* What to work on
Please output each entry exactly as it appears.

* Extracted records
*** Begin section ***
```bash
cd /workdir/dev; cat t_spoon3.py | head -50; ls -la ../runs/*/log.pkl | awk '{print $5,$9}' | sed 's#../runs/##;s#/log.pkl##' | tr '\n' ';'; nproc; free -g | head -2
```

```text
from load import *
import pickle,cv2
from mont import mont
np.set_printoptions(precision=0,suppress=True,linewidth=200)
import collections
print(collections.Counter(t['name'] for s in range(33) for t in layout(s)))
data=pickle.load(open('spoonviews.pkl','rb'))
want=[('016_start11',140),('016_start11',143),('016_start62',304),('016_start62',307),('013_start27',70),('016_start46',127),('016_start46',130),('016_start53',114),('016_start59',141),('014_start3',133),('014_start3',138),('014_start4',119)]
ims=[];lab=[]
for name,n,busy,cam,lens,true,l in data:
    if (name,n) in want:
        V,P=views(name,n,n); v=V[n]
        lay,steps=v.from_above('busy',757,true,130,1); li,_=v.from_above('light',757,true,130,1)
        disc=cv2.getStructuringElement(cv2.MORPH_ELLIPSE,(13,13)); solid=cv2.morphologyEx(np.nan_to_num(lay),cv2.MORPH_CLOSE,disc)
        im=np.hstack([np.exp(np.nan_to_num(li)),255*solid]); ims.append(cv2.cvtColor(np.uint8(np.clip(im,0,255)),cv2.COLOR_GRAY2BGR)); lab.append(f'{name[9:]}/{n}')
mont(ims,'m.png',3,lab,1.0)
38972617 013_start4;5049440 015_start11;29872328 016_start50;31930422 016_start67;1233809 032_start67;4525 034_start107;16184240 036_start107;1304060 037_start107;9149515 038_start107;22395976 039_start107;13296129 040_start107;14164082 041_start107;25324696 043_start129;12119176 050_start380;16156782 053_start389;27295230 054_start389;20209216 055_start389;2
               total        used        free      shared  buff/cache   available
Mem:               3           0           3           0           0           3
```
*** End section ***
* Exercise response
```bash
cd /workdir/dev; cat t_spoon3.py | head -50; ls -la ../runs/*/log.pkl | awk '{print $5,$9}' | sed 's#../runs/##;s#/log.pkl##' | tr '\n' ';'; nproc; free -g | head -2
```

```text
from load import *
import pickle,cv2
from mont import mont
np.set_printoptions(precision=0,suppress=True,linewidth=200)
import collections
print(collections.Counter(t['name'] for s in range(33) for t in layout(s)))
data=pickle.load(open('spoonviews.pkl','rb'))
want=[('016_start11',140),('016_start11',143),('016_start62',304),('016_start62',307),('013_start27',70),('016_start46',127),('016_start46',130),('016_start53',114),('016_start59',141),('014_start3',133),('014_start3',138),('014_start4',119)]
ims=[];lab=[]
for name,n,busy,cam,lens,true,l in data:
    if (name,n) in want:
        V,P=views(name,n,n); v=V[n]
        lay,steps=v.from_above('busy',757,true,130,1); li,_=v.from_above('light',757,true,130,1)
        disc=cv2.getStructuringElement(cv2.MORPH_ELLIPSE,(13,13)); solid=cv2.morphologyEx(np.nan_to_num(lay),cv2.MORPH_CLOSE,disc)
        im=np.hstack([np.exp(np.nan_to_num(li)),255*solid]); ims.append(cv2.cvtColor(np.uint8(np.clip(im,0,255)),cv2.COLOR_GRAY2BGR)); lab.append(f'{name[9:]}/{n}')
mont(ims,'m.png',3,lab,1.0)
38972617 013_start4;5049440 015_start11;29872328 016_start50;31930422 016_start67;1233809 032_start67;4525 034_start107;16184240 036_start107;1304060 037_start107;9149515 038_start107;22395976 039_start107;13296129 040_start107;14164082 041_start107;25324696 043_start129;12119176 050_start380;16156782 053_start389;27295230 054_start389;20209216 055_start389;2
               total        used        free      shared  buff/cache   available
Mem:               3           0           3           0           0           3
```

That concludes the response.